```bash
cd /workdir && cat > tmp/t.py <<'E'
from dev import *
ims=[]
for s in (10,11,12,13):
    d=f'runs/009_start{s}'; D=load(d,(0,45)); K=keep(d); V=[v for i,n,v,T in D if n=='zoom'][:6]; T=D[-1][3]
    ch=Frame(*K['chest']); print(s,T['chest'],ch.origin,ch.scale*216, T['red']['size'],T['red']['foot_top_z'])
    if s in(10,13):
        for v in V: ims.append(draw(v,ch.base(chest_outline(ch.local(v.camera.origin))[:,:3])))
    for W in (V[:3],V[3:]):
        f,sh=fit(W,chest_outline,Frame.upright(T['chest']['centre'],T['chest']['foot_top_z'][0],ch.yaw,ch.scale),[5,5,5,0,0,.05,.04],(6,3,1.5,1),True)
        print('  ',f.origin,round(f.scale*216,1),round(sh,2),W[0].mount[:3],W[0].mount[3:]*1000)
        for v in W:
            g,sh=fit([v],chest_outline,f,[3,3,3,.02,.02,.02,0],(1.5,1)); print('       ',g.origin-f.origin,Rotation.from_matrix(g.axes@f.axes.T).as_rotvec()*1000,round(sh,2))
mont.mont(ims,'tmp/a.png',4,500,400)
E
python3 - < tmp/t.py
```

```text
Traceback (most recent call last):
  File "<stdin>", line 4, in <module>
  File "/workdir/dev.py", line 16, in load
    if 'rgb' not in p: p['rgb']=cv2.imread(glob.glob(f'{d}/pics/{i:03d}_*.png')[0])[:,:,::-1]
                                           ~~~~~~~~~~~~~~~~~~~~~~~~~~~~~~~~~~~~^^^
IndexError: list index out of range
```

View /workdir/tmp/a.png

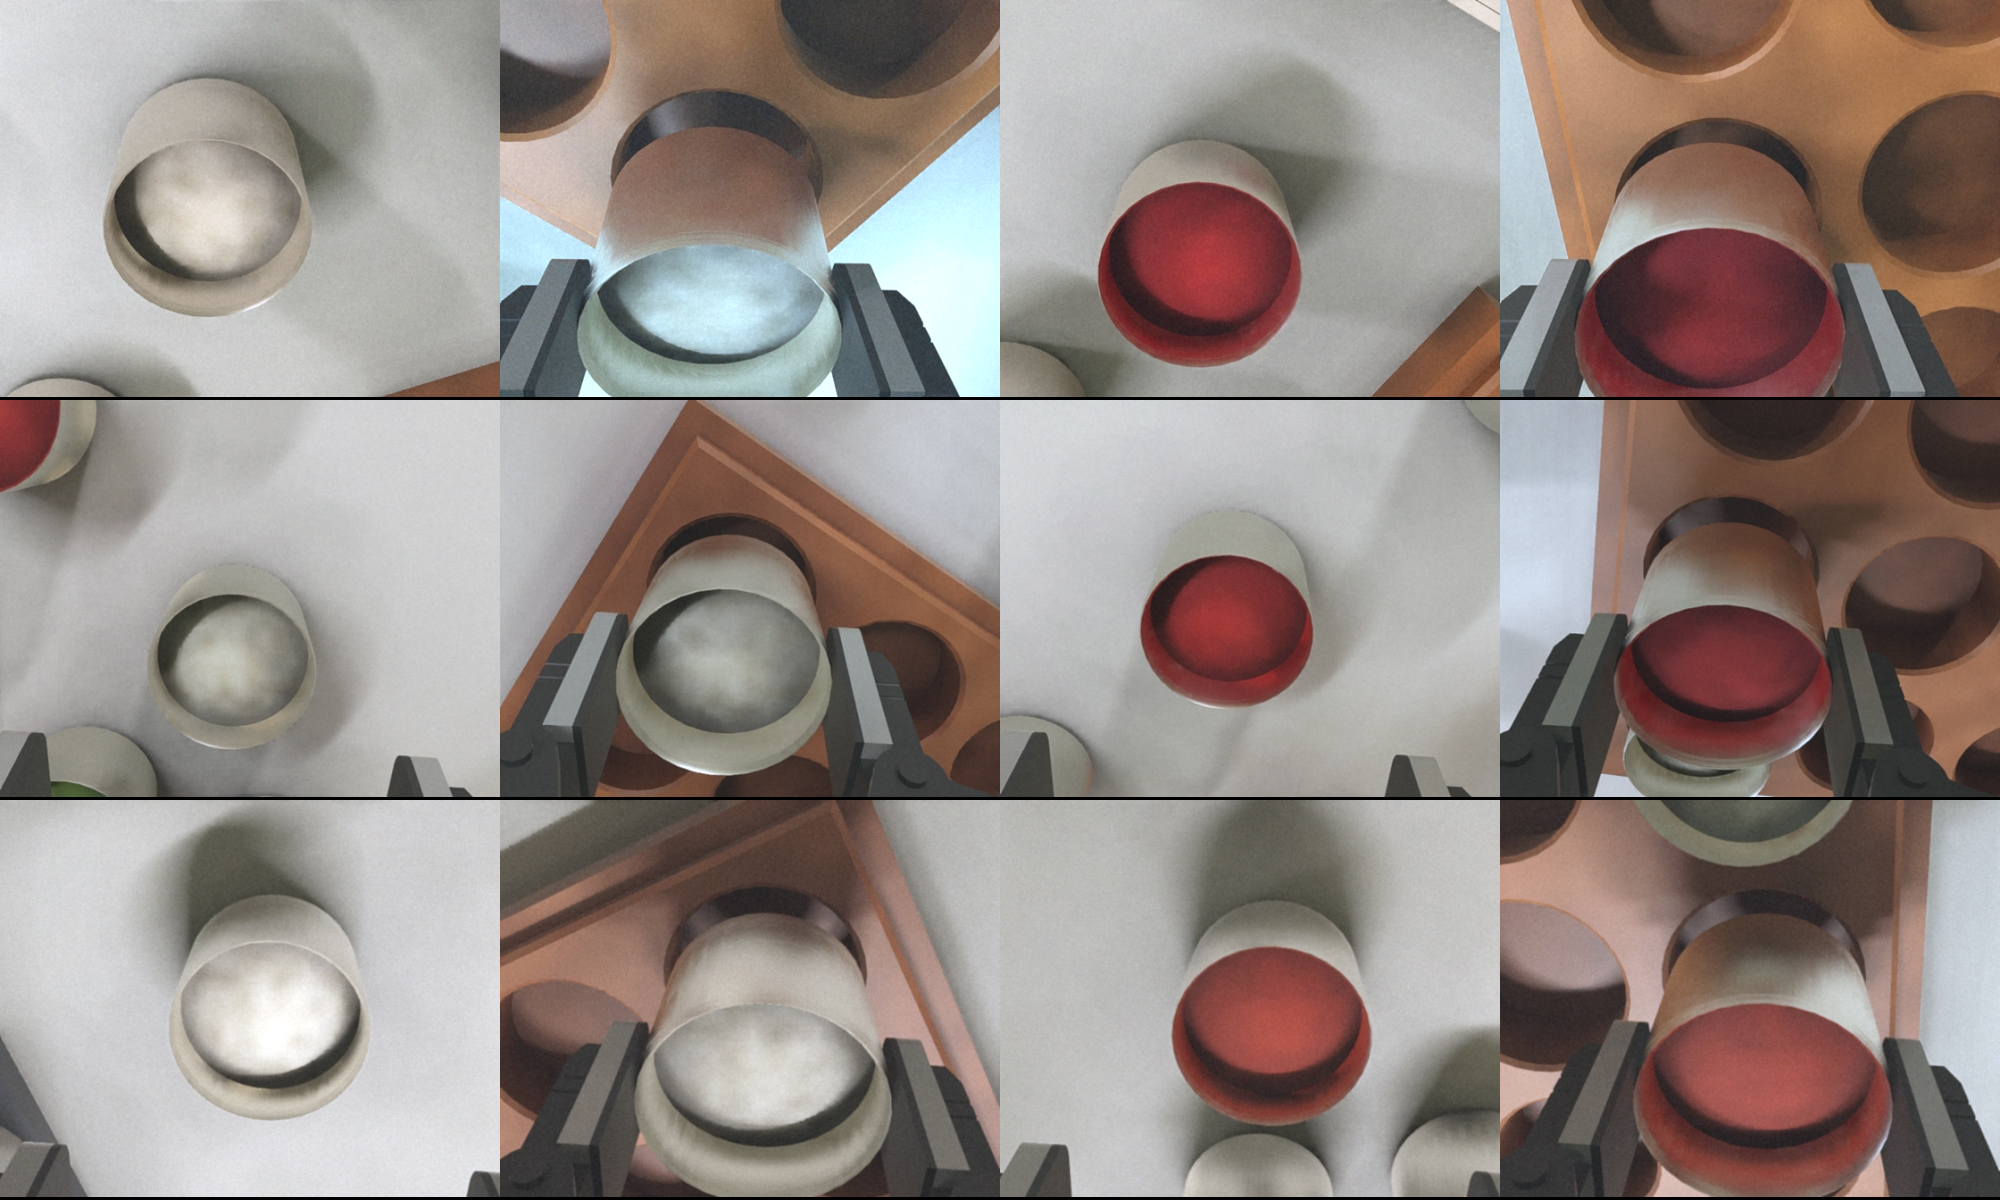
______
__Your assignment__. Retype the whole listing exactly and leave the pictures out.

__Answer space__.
```bash
cd /workdir && cat > tmp/t.py <<'E'
from dev import *
ims=[]
for s in (10,11,12,13):
    d=f'runs/009_start{s}'; D=load(d,(0,45)); K=keep(d); V=[v for i,n,v,T in D if n=='zoom'][:6]; T=D[-1][3]
    ch=Frame(*K['chest']); print(s,T['chest'],ch.origin,ch.scale*216, T['red']['size'],T['red']['foot_top_z'])
    if s in(10,13):
        for v in V: ims.append(draw(v,ch.base(chest_outline(ch.local(v.camera.origin))[:,:3])))
    for W in (V[:3],V[3:]):
        f,sh=fit(W,chest_outline,Frame.upright(T['chest']['centre'],T['chest']['foot_top_z'][0],ch.yaw,ch.scale),[5,5,5,0,0,.05,.04],(6,3,1.5,1),True)
        print('  ',f.origin,round(f.scale*216,1),round(sh,2),W[0].mount[:3],W[0].mount[3:]*1000)
        for v in W:
            g,sh=fit([v],chest_outline,f,[3,3,3,.02,.02,.02,0],(1.5,1)); print('       ',g.origin-f.origin,Rotation.from_matrix(g.axes@f.axes.T).as_rotvec()*1000,round(sh,2))
mont.mont(ims,'tmp/a.png',4,500,400)
E
python3 - < tmp/t.py
```

```text
Traceback (most recent call last):
  File "<stdin>", line 4, in <module>
  File "/workdir/dev.py", line 16, in load
    if 'rgb' not in p: p['rgb']=cv2.imread(glob.glob(f'{d}/pics/{i:03d}_*.png')[0])[:,:,::-1]
                                           ~~~~~~~~~~~~~~~~~~~~~~~~~~~~~~~~~~~~^^^
IndexError: list index out of range
```

View /workdir/tmp/a.png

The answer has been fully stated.